Dünyanın en güçlü mitolojilerinden biri Türk mitolojisi. Geçmişten günümüze kadar uzanan kıssalar ortasında kimileri ise yalnızca kulağa gelmesi durumunda bile insanları korkutmaya yetiyor. İşte yüz yılardan bu yana kulaktan kulağa gelen o öykülerden biri de Karakoncolos kıssası.
GECELERİ ORTAYA ÇIKIYOR
Efsaneye nazaran yaratık kara renkte ve çok nahoş. Karakoncolos maymun, kedi yahut çocuk büyüklüğünde.
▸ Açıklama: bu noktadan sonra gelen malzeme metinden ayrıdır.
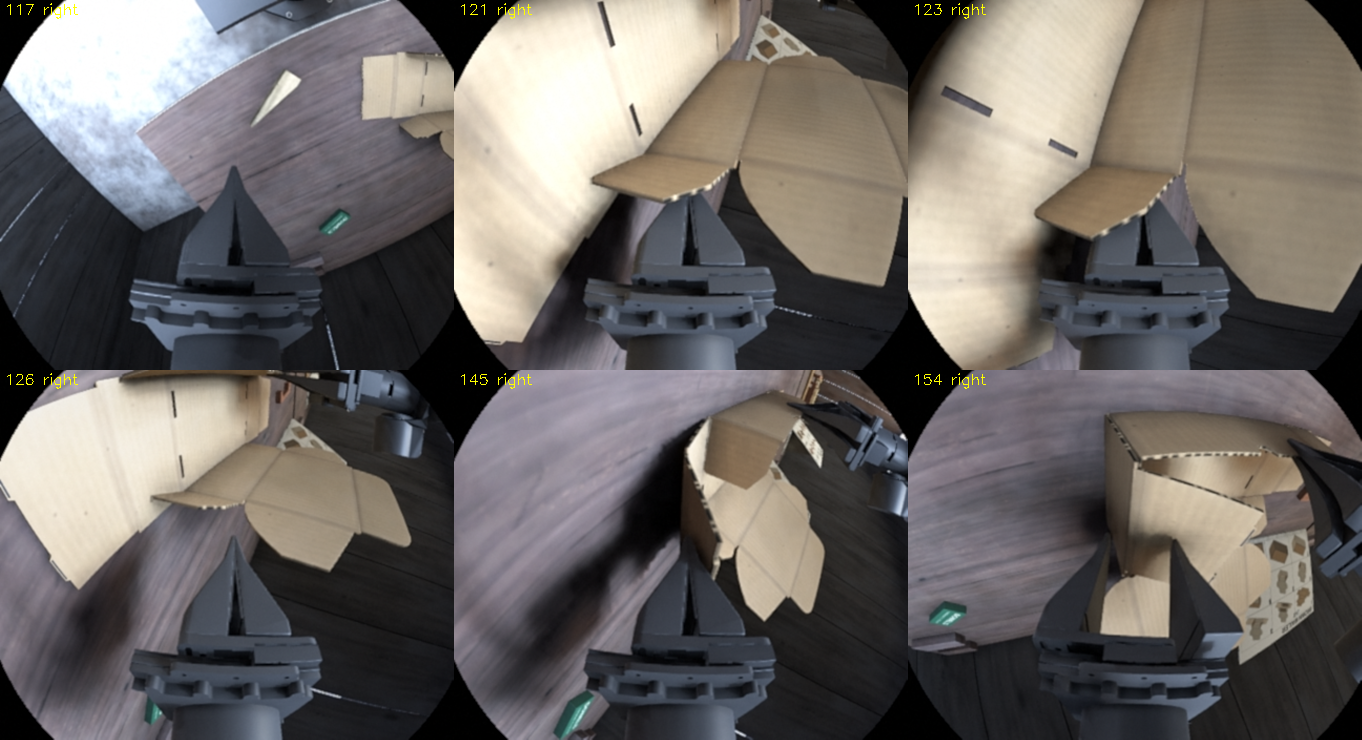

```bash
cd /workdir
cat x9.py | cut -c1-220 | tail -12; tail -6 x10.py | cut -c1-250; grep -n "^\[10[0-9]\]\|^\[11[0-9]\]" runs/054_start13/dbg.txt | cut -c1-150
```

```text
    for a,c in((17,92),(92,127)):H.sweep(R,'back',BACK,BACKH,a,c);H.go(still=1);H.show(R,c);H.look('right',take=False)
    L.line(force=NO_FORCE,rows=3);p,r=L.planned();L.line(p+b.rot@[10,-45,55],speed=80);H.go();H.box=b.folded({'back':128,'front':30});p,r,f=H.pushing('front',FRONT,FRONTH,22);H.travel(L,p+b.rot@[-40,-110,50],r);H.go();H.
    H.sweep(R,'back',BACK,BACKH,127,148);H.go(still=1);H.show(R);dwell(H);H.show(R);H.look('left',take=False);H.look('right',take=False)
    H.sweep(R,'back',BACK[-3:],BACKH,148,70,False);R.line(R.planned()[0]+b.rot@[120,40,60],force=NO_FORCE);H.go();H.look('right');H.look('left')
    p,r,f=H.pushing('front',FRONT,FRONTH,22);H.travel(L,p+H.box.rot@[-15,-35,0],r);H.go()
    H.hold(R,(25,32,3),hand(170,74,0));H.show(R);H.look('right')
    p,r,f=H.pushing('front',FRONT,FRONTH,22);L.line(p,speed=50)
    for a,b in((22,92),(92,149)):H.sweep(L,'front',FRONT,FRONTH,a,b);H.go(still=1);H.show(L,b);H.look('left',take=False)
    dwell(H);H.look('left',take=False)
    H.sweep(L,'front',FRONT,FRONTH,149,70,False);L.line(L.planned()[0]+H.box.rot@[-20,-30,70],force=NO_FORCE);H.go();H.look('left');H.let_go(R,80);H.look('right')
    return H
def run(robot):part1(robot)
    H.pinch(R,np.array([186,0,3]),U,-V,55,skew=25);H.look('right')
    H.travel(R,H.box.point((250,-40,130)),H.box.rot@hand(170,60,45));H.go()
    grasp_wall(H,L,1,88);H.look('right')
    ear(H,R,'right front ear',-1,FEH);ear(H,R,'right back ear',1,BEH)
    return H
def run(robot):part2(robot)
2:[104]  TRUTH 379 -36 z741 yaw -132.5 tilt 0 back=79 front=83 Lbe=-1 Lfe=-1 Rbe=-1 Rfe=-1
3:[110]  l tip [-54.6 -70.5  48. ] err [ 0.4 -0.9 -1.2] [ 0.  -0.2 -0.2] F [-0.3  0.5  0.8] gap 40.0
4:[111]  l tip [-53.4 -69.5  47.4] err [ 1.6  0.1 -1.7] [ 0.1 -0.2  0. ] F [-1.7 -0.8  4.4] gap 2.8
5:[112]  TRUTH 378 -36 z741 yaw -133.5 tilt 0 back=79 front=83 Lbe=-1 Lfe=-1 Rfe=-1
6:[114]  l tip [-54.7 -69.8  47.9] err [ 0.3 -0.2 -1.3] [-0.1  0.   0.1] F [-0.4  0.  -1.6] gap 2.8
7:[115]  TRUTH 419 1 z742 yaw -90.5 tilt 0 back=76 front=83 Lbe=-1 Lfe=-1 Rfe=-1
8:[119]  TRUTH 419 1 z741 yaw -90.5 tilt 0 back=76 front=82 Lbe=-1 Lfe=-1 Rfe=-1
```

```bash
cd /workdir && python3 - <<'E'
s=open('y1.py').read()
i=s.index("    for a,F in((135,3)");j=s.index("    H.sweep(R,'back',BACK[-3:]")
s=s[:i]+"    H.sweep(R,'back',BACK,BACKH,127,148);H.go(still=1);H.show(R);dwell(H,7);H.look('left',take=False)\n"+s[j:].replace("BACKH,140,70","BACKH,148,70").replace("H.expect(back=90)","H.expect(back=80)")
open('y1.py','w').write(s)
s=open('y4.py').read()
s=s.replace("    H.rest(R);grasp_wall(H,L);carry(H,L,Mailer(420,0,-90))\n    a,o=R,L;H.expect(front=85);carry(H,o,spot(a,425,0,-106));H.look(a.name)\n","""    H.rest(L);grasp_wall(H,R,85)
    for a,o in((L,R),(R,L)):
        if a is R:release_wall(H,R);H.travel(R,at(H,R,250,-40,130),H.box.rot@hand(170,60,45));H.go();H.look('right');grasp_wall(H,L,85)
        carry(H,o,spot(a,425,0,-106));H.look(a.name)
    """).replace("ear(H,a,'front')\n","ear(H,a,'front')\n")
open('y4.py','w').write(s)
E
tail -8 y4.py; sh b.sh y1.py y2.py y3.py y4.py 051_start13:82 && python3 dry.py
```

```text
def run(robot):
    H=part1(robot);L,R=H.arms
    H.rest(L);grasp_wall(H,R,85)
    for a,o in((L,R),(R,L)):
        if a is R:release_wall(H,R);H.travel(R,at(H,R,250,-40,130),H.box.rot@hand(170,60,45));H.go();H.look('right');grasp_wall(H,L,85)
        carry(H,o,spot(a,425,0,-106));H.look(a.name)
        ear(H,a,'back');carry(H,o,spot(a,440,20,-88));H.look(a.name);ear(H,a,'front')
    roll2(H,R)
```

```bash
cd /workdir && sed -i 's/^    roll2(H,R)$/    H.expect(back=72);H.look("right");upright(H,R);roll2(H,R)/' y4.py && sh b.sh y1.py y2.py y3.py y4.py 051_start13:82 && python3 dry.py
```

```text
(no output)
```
Aslında pek ziyanlı olmadığı halde imajı insanlarda paniğe neden olur. Kürklü olarak betimlenir. Geceleri gezer. Bulgar kültürünün Türk tarihiyle olan ortak kökeni sonucu Bulgar halk edebiyatında “Karakonjul” ismiyle yer alır.
VERİLEN YANITIN İÇİNDE “KARA” GEÇMELİ
Kara sözü geceyle bağlantılı olarak kıymetlendirilir. Zemheride (kışın en soğuk zamanı) sokaklarda dolaşır, rastladığına “Nereden geliyorsun, Nereye gidiyorsun? üzere sorular sorar. Verilecek karşılıkların içinde kesinlikle “kara” sözü olmalıdır (Karasu’dan geliyorum, Karakışla’ya gidiyorum gibi).
TARAKLA ÖLDÜRÜYOR
Bu türlü yapılmadığında Karakoncolos elindeki kocaman bir tarakla vurarak karşısındaki insanı yaralar, hatta öldürür. Kendisinden korunmak için kış günleri konutlardaki taraklar ortada bırakılmaz, saklanır.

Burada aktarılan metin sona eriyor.